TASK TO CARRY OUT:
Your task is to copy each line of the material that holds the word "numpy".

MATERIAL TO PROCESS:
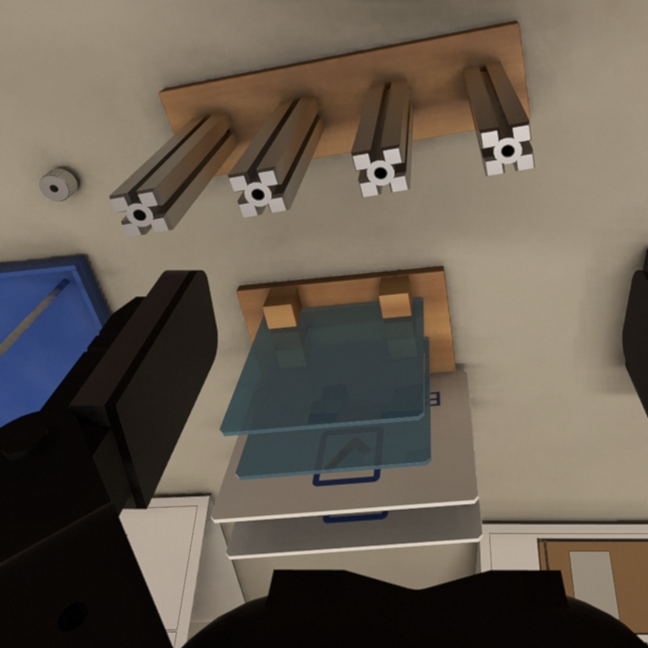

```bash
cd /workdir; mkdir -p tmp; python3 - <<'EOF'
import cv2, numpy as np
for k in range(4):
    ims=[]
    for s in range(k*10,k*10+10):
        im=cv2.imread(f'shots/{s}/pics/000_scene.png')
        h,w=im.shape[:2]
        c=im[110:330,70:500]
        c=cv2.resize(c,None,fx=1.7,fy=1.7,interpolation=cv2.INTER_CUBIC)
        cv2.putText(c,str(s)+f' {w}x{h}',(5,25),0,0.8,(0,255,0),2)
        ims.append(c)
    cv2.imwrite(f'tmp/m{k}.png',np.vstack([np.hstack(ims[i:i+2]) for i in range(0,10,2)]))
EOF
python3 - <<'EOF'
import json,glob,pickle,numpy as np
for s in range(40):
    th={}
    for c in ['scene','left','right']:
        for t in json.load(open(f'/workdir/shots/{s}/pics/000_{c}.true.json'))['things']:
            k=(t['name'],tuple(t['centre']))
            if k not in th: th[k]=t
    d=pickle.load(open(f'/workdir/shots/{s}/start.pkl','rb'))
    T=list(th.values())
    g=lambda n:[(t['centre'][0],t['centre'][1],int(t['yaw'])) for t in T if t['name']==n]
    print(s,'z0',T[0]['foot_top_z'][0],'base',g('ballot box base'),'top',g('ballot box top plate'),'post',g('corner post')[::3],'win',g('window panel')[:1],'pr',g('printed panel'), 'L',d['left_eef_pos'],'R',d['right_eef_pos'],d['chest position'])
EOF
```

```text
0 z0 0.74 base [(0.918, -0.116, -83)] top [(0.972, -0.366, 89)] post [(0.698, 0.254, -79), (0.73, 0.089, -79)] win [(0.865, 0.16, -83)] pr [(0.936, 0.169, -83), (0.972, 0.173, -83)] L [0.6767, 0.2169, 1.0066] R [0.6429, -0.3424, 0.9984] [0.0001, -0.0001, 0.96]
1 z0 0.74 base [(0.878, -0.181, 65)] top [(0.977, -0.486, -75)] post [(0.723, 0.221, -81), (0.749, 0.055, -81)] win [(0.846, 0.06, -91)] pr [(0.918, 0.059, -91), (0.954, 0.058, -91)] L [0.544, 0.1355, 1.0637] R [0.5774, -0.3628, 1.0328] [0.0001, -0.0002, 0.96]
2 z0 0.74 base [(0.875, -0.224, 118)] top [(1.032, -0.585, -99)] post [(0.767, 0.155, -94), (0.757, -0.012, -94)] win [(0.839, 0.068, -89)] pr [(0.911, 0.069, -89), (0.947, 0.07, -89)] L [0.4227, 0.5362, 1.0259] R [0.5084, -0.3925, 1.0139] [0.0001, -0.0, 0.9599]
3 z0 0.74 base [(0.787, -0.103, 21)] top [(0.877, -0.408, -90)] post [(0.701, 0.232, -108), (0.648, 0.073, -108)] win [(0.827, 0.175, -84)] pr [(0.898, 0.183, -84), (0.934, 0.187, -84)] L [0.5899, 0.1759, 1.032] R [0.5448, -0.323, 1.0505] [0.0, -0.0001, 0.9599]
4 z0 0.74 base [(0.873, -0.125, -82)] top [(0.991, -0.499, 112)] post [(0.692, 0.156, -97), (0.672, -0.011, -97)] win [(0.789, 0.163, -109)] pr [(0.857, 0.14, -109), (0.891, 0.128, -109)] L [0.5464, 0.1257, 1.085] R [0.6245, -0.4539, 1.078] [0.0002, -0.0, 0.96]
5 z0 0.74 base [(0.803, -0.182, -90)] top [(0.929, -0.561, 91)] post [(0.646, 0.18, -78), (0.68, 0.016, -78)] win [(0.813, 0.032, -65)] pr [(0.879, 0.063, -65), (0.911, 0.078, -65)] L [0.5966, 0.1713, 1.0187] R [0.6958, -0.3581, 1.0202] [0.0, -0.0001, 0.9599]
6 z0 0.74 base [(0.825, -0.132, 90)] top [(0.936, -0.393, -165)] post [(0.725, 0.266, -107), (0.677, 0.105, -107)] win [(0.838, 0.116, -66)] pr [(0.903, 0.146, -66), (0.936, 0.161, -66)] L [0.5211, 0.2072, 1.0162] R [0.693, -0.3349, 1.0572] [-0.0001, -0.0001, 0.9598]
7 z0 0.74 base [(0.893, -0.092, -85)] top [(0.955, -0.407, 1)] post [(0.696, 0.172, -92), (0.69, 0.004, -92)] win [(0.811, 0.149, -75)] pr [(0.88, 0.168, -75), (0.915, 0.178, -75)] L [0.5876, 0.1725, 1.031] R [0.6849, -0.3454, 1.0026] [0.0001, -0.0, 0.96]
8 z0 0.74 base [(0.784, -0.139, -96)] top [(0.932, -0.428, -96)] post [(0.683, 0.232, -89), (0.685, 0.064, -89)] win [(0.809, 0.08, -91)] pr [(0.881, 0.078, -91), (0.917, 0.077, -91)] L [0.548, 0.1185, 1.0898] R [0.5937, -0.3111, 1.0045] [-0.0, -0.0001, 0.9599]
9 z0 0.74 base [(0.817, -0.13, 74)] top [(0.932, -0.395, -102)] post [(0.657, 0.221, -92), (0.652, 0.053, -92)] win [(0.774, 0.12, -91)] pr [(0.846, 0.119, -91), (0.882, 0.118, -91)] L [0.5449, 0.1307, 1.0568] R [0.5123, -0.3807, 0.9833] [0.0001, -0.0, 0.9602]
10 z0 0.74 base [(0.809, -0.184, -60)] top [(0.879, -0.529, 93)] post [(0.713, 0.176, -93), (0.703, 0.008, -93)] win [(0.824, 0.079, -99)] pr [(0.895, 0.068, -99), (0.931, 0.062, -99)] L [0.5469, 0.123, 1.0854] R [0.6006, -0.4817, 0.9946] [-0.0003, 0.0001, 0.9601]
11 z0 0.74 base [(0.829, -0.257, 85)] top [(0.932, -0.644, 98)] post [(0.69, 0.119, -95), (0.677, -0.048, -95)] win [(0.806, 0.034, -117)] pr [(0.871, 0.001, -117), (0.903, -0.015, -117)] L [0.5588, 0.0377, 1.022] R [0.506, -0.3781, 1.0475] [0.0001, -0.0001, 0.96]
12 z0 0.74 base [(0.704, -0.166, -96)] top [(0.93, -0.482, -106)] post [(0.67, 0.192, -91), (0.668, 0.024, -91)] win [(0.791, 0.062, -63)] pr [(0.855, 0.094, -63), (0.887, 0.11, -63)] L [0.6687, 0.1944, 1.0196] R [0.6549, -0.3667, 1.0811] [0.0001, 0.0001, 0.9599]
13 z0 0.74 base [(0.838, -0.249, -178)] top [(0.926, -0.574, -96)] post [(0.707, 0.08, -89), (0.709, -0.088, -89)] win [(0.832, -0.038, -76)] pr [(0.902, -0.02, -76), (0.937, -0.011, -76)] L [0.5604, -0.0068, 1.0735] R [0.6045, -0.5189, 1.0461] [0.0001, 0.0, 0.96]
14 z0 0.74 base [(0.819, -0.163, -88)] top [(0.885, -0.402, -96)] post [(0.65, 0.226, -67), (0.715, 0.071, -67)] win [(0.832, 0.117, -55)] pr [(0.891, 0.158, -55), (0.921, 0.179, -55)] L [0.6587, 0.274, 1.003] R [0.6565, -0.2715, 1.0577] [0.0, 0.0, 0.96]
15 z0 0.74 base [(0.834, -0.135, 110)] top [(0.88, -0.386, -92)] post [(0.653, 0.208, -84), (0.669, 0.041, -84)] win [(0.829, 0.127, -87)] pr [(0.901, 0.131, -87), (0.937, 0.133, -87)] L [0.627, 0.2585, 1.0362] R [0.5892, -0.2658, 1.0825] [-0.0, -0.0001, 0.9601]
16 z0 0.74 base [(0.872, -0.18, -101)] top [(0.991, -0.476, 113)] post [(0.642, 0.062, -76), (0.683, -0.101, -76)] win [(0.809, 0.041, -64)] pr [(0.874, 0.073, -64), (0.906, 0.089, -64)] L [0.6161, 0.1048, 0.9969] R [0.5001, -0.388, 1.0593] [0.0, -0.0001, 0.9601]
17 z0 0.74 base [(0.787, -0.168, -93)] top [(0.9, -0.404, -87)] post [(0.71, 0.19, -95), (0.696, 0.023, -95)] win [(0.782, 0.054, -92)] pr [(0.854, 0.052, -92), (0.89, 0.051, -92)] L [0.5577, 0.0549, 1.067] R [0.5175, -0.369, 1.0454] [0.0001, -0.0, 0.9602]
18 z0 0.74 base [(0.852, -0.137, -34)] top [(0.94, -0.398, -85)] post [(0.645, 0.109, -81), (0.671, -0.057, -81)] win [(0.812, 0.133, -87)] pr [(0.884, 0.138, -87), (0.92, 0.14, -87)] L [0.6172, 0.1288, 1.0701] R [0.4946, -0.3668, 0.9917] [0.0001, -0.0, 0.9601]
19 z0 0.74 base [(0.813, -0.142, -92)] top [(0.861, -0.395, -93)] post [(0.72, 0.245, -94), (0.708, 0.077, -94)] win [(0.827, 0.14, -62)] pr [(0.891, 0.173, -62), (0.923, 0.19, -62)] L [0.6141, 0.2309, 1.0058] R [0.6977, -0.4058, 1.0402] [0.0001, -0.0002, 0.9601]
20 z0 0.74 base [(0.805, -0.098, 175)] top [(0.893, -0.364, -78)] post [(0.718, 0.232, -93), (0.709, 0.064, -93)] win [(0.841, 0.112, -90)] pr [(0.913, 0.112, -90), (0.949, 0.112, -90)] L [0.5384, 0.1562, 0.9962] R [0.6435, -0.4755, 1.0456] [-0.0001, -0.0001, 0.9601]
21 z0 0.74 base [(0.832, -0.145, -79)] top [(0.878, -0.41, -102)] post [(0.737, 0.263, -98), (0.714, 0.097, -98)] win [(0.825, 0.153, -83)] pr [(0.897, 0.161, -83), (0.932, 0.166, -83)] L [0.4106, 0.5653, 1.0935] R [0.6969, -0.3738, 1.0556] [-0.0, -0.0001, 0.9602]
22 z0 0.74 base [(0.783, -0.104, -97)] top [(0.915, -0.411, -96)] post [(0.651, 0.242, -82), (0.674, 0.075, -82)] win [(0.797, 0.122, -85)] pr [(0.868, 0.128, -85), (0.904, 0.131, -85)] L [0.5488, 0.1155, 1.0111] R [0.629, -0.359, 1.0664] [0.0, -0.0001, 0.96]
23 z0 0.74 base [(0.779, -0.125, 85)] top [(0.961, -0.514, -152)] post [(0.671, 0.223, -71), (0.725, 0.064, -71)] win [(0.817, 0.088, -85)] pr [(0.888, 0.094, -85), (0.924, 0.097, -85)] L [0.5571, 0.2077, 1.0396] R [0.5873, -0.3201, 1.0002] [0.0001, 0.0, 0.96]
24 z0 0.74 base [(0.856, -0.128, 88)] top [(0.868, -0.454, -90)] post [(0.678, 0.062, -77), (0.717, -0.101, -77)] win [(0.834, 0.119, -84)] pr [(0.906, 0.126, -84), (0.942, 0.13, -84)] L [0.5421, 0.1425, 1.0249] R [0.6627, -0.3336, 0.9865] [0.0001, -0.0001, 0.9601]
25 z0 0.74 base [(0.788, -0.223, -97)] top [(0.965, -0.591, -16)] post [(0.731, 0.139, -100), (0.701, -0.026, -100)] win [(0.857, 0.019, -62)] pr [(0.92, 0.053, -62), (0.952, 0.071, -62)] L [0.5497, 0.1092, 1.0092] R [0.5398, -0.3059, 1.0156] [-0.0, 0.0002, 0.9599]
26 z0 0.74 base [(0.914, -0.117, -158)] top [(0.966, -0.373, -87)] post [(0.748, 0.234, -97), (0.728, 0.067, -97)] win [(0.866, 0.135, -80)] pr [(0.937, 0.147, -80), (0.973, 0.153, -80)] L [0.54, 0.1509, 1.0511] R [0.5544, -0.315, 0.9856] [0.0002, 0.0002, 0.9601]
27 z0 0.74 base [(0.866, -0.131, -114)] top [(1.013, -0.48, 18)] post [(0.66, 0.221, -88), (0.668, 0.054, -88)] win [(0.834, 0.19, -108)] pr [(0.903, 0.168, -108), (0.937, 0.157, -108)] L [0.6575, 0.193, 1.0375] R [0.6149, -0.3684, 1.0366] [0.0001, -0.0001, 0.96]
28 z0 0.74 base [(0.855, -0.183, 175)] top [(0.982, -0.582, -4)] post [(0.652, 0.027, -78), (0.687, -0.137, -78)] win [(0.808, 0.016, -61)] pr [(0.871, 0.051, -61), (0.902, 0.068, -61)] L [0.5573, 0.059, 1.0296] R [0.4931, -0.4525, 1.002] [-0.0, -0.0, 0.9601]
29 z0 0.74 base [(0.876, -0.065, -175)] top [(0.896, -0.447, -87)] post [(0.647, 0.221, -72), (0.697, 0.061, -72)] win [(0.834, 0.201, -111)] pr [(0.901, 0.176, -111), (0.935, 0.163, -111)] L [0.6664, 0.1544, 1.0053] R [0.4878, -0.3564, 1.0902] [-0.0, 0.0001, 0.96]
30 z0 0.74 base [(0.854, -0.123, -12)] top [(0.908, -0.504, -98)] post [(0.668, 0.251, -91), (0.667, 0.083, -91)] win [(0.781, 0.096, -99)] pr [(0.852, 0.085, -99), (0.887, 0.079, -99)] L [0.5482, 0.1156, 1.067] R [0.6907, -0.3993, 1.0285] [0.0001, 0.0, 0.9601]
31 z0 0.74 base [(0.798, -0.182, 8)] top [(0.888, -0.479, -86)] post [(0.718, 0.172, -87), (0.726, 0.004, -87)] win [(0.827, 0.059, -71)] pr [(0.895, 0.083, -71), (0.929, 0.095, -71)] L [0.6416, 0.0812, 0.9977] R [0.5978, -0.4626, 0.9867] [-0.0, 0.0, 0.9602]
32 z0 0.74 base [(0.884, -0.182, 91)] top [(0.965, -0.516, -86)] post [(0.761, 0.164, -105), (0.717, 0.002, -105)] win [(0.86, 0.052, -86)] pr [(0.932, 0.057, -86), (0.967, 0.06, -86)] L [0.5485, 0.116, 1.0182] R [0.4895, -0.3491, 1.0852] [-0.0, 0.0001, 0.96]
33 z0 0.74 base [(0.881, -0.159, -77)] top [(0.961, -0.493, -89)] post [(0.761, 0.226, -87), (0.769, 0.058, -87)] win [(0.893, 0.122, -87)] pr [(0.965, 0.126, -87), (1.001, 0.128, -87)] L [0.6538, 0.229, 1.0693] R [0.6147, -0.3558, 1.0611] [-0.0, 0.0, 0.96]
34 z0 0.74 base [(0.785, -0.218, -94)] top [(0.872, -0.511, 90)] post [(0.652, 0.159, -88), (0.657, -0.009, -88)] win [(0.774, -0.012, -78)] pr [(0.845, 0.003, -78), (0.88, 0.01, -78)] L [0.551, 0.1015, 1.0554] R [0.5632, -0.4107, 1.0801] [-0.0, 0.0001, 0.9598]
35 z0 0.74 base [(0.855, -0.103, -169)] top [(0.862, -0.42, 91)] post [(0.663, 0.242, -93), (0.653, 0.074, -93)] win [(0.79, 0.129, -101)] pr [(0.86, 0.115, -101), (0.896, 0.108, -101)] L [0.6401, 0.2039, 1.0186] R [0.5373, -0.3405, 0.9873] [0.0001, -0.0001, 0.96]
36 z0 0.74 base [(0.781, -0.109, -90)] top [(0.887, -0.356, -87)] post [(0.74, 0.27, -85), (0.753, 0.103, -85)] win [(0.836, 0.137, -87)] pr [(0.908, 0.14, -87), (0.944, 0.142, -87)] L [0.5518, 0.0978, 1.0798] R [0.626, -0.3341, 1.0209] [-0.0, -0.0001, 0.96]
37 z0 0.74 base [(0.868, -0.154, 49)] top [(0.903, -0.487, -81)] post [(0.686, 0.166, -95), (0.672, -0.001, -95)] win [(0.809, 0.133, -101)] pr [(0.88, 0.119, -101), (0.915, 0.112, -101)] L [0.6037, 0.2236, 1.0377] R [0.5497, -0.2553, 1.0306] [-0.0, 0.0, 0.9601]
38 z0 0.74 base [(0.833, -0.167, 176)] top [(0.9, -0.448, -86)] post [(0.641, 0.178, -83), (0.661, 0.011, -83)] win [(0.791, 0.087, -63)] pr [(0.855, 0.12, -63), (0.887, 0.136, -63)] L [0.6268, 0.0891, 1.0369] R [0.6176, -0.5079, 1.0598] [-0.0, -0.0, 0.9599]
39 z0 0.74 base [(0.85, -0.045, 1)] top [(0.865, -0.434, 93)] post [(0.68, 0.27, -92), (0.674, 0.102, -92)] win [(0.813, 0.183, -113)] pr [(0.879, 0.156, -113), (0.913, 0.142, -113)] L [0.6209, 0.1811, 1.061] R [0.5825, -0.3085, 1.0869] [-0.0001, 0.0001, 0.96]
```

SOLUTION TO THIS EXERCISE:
import cv2, numpy as np
import json,glob,pickle,numpy as np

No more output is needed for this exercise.